Reframing New Year’s Resolutions

The vast majority of us are well aware of the futility of New Year’s resolutions. Many of us have simply stopped making them, knowing that we’re not likely to honor these commitments for more than a few weeks. Forgoing new year’s resolutions avoids the inevitable disappointment we feel when we fail to honor the commitments we made to ourselves. It also helps us avoid hits to our confidence.

As the new year is approaching I find myself, once again, wondering whether or not to make new year’s resolutions. I hadn’t for the past several years, but I couldn’t help but wondering whether or not that inaction was serving me well. During these mental meanderings I realized why I wasn’t fulfilling previous resolutions. I’d like to share what I discovered with you.

Resolution

Implicit in the word resolution is the word “should.” When we make new year’s resolutions we typically are resolving to do things we know that we should do, but aren’t doing. Consequently, we ask ourselves to do things we don’t really want to do. Who really wants to lose weight or exercise more frequently? Who wants to more consistently perform tasks that need doing but we hate doing?
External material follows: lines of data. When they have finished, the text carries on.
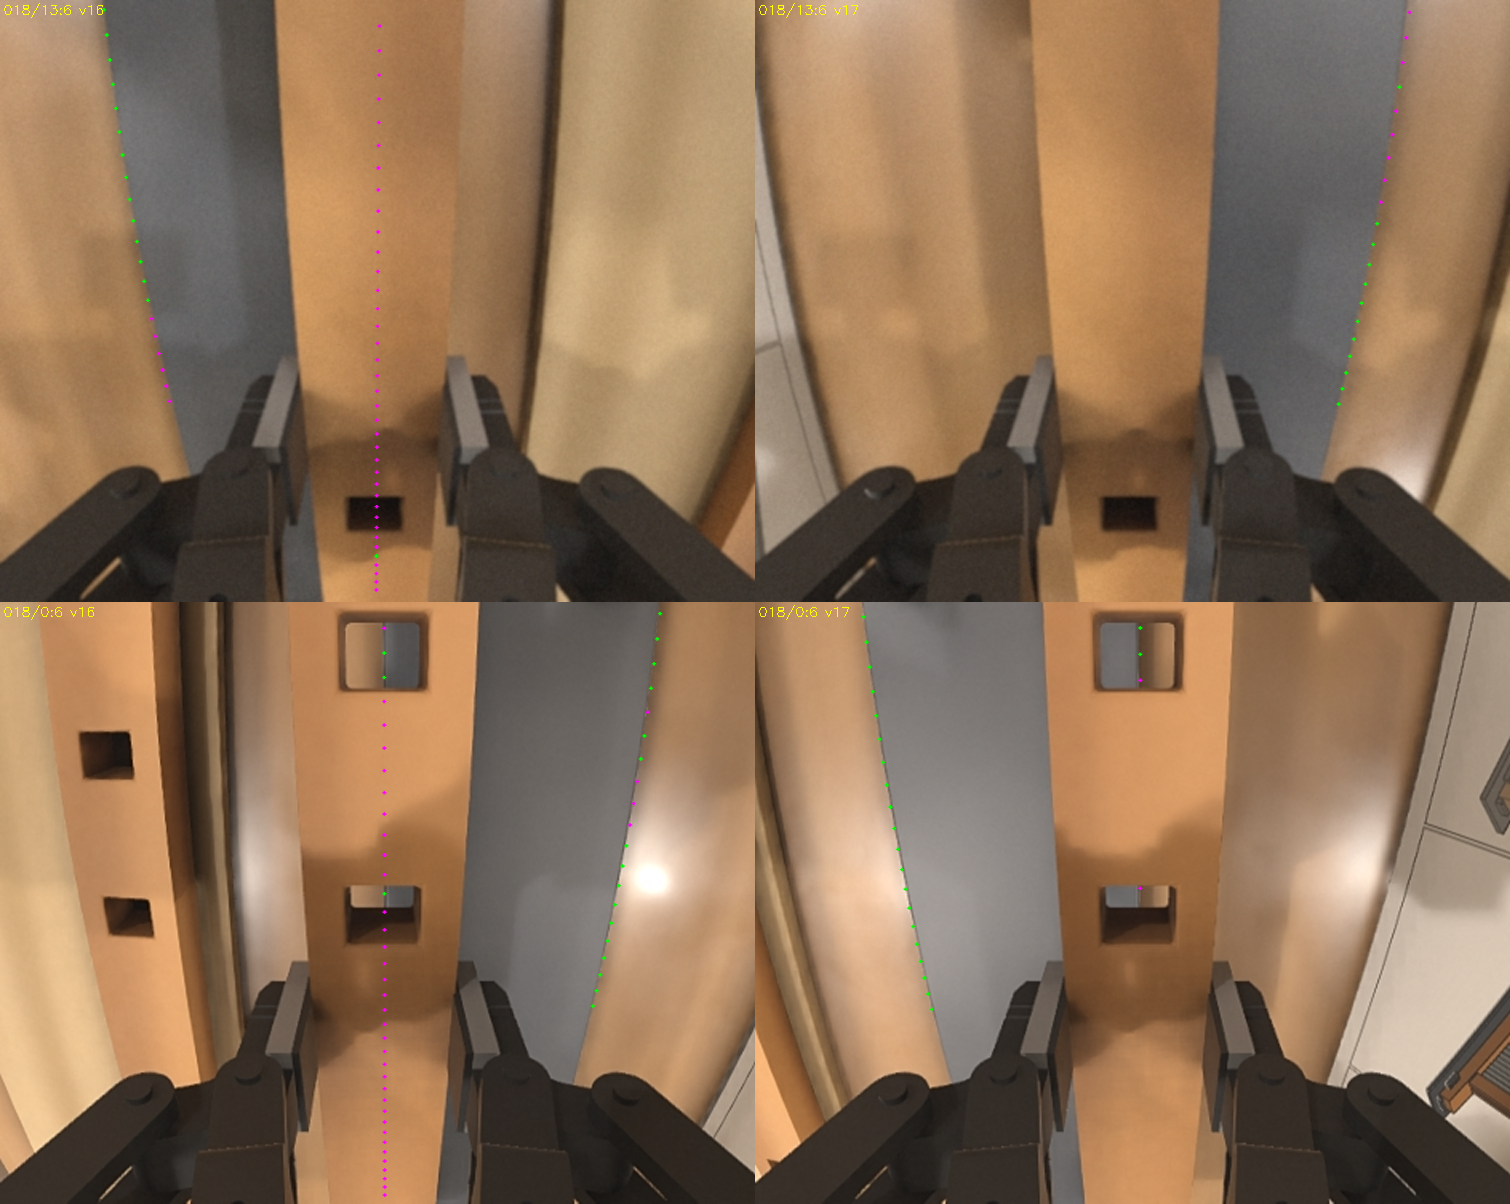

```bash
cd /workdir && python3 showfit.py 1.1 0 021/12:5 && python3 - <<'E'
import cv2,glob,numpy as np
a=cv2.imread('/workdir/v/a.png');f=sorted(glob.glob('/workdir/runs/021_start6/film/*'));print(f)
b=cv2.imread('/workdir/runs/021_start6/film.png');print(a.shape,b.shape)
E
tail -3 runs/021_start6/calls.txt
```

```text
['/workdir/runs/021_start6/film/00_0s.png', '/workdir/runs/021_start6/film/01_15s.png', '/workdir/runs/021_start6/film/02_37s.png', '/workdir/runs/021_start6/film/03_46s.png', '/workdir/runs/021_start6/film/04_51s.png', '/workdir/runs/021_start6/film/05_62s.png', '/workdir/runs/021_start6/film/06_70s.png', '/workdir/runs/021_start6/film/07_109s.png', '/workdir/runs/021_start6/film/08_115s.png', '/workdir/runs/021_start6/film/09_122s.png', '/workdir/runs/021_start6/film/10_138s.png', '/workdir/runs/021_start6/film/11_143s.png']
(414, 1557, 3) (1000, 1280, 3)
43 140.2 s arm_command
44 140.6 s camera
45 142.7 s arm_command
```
No one that I know. Oh, we say that’s what we want, but if we truly wanted that result we’d already be doing it. So the key to making new year’s resolutions work is to reframe what we want into something we enjoy.

Reframing

Let’s say that I resolve to lose 15 pounds and exercise more consistently. While logically I know I’ll be better off doing these things, neither resolution creates any desire to do them. In other words, I need to reframe these resolutions in a way that creates desire. But before we get to desire, we have to tap into what we already know.

Knowledge

I know that when I exercise I crave better foods. I’m also less likely to overeat. Armed with this knowledge I can now pursue activities that I enjoy that can replace what we traditionally view as exercise. I know that I’m more likely to engage in activities I enjoy and that, as a result, I’ll develop better eating habits. I know that the combination of the two will produce the desired result. And it’s all driven by desire.

Desire

I enjoy being outdoors. So I explore activities that enable me to be outdoors and active. This fall, on a particularly beautiful day, I used a long-pole trimmer to take out the lower limbs on some of our trees. On other beautiful days, I hand raked the leaves in the yard.

During the winter months, my wife and I hand shovel the snow (only 2 to 3 inches at a time) and we pace ourselves. I’ll walk our dogs even on colder days enjoying the freshness of the air. Of course, I have the attire I need to keep me comfortable.

Enjoyment/happiness

Your interests are likely to be very different from mine. The key is to find activities that enable you to enjoy what makes you happy…and simultaneously enables you to achieve what you desire instead of something you feel you “should” be doing.

For you

As you ponder whether or not to make a new year’s resolution this year, make a conscious choice to do more of what makes you happy. In all likelihood, you’ll get the result you desire.

For our kids

When you find your kids struggling with a task they should be doing, ask them to consider ways in which the task could become fun. Then help them reframe the task in terms of what they enjoy. Not only are they more likely to perform the task quickly and effectively, you won’t have to hound them to do so.